See also: AAP 2.7 EE Builder Step 3: Destination, Build, and Publish to Git

Architecture and platform changes

Several changes underneath the UI are just as significant as the headline features:

ChangeWhat it means
Gateway-only architectureAll inter-component traffic now flows exclusively through the gateway — no direct service-to-service calls — and this is enforced and regression-tested
PostgreSQL 16 and 17 supportBroader database version compatibility for new and upgraded installs
Django 5.2 LTSUnderlying web framework moves to a long-term-support release
Centralized OpenAPI specA single, unified API specification across platform components
ansible.platform collection, Phase 1Configuration-as-code for platform settings begins rolling out
The gateway-only architecture is a real hardening step: by removing direct service-to-service calls, Red Hat closes off a class of bypass paths and makes the gateway the single, auditable choke point for all traffic.

UX and customer-requested improvements

A batch of smaller, customer-driven fixes rounds out the release:

  • Bulk host delete
  • Clearer authentication mapping labels
  • Repository sync date shown directly in the UI
  • A feature-flags runtime UI
  • Workflow convergence improvements
  • An Automation Dashboard shipped as part of the main UI and installer (no longer a separate add-on)
None of these are headline-grabbing on their own, but they're the kind of friction-reducing changes that show up in day-to-day admin work constantly.

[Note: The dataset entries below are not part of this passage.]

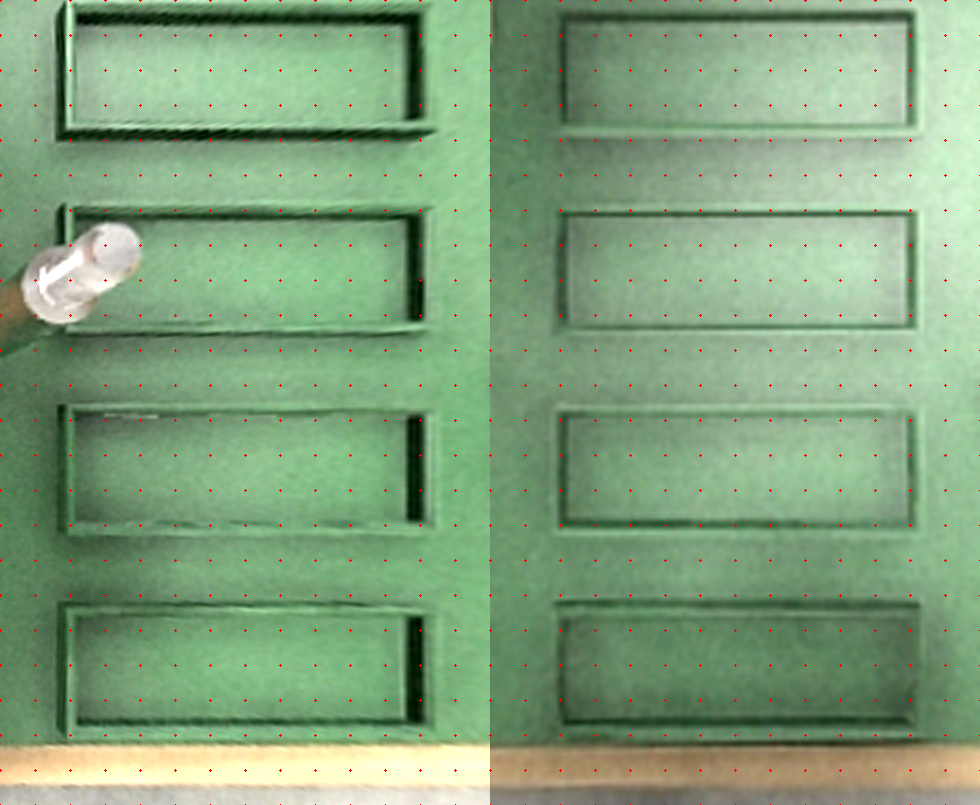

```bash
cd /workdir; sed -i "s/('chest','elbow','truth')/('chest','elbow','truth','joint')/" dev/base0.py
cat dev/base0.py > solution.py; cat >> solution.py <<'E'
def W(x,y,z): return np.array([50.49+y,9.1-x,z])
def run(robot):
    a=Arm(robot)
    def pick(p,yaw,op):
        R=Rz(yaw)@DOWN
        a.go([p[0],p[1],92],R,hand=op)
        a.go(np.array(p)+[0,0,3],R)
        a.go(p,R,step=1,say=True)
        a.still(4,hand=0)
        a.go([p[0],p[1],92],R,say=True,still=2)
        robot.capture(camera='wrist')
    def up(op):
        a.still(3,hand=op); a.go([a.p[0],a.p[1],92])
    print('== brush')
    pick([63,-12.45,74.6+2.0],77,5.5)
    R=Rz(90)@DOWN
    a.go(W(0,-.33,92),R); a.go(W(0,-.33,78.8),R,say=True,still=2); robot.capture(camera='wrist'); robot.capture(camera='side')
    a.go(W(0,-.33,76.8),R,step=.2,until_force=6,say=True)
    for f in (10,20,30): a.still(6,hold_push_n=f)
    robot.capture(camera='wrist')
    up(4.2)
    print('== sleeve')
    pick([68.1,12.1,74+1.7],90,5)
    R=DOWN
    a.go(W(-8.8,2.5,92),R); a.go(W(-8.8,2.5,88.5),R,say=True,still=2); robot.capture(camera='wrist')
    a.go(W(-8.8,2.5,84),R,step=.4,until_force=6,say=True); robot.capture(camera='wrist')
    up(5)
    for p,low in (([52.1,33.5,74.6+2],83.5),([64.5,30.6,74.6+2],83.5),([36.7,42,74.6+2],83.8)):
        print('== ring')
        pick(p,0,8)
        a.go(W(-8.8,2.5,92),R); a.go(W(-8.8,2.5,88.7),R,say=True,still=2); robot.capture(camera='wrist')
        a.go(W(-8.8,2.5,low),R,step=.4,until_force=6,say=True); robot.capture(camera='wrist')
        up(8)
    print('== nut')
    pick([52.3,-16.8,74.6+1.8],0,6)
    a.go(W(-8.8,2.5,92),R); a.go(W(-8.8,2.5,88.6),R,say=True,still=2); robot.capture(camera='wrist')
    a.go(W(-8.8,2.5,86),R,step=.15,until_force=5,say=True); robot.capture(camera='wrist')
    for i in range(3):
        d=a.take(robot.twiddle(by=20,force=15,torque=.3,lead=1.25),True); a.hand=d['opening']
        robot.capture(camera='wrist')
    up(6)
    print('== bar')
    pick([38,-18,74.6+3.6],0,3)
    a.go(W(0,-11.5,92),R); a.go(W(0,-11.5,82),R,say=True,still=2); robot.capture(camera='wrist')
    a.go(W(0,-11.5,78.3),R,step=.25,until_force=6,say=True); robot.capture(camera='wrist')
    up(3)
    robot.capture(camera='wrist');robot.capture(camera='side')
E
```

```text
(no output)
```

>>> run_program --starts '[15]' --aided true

Lifecycle and upgrade timeline

Alongside 2.7, Red Hat confirmed important lifecycle dates:

  • AAP 2.4 reaches end of life in June 2026 — teams still on 2.4 should be actively planning migration now.
  • Extended Update Support (EUS) costs 50% extra for a first 12-month term and 75% extra for a second, for organizations that need more runway on an otherwise-retiring version.
  • The managed AAP 2.7 rollout follows a staged schedule:
  • Communications begin March 23, 2026
  • Segment 1 upgrades: June 2, 2026
  • General Availability: June 3, 2026
  • Segment 2 upgrades: June 16, 2026
If you're on a Red Hat-managed AAP offering, check which segment your organization falls into so the upgrade window doesn't catch your change-management process off guard.

Key Takeaways

  • Automation Portal brings self-service templates and a visual Execution Environment Builder to non-admin users.
  • Automation Intelligent Assistant uses BYOK RAG, so organizations control the LLM and knowledge sources behind AI assistance.
  • The new MCP Server (Tech Preview) exposes 107 tools across 6 tool sets for agentic and AI-driven automation — evaluate it, but don't bet production workflows on it yet.
  • Automation Orchestrator, built on Temporal, is previewed with a Q3 2026 target for long-running, stateful orchestration.
  • 12 new certified collections (Splunk, HashiCorp Vault, Cisco Intersight, Microsoft MECM/SCOM, Google Cloud, Azure) expand day-2 coverage.
  • The gateway-only architecture, PostgreSQL 16/17, Django 5.2 LTS, a centralized OpenAPI spec, and ansible.platform Phase 1 are the structural changes underpinning the release.
  • Plan around lifecycle dates now: AAP 2.4 EOL in June 2026, EUS pricing premiums of 50%/75%, and the managed rollout running from Segment 1 (June 2) through GA (June 3) to Segment 2 (June 16).
AAP 2.7 is less a single feature and more a statement of direction: more self-service, more AI surface area (with customer-controlled keys), and a hardened, more auditable core architecture. Teams should start with the low-risk wins — Automation Portal for self-service, the new collections for integration coverage — while treating MCP Server and Automation Orchestrator as previews to pilot, not production dependencies, until they mature past Tech Preview.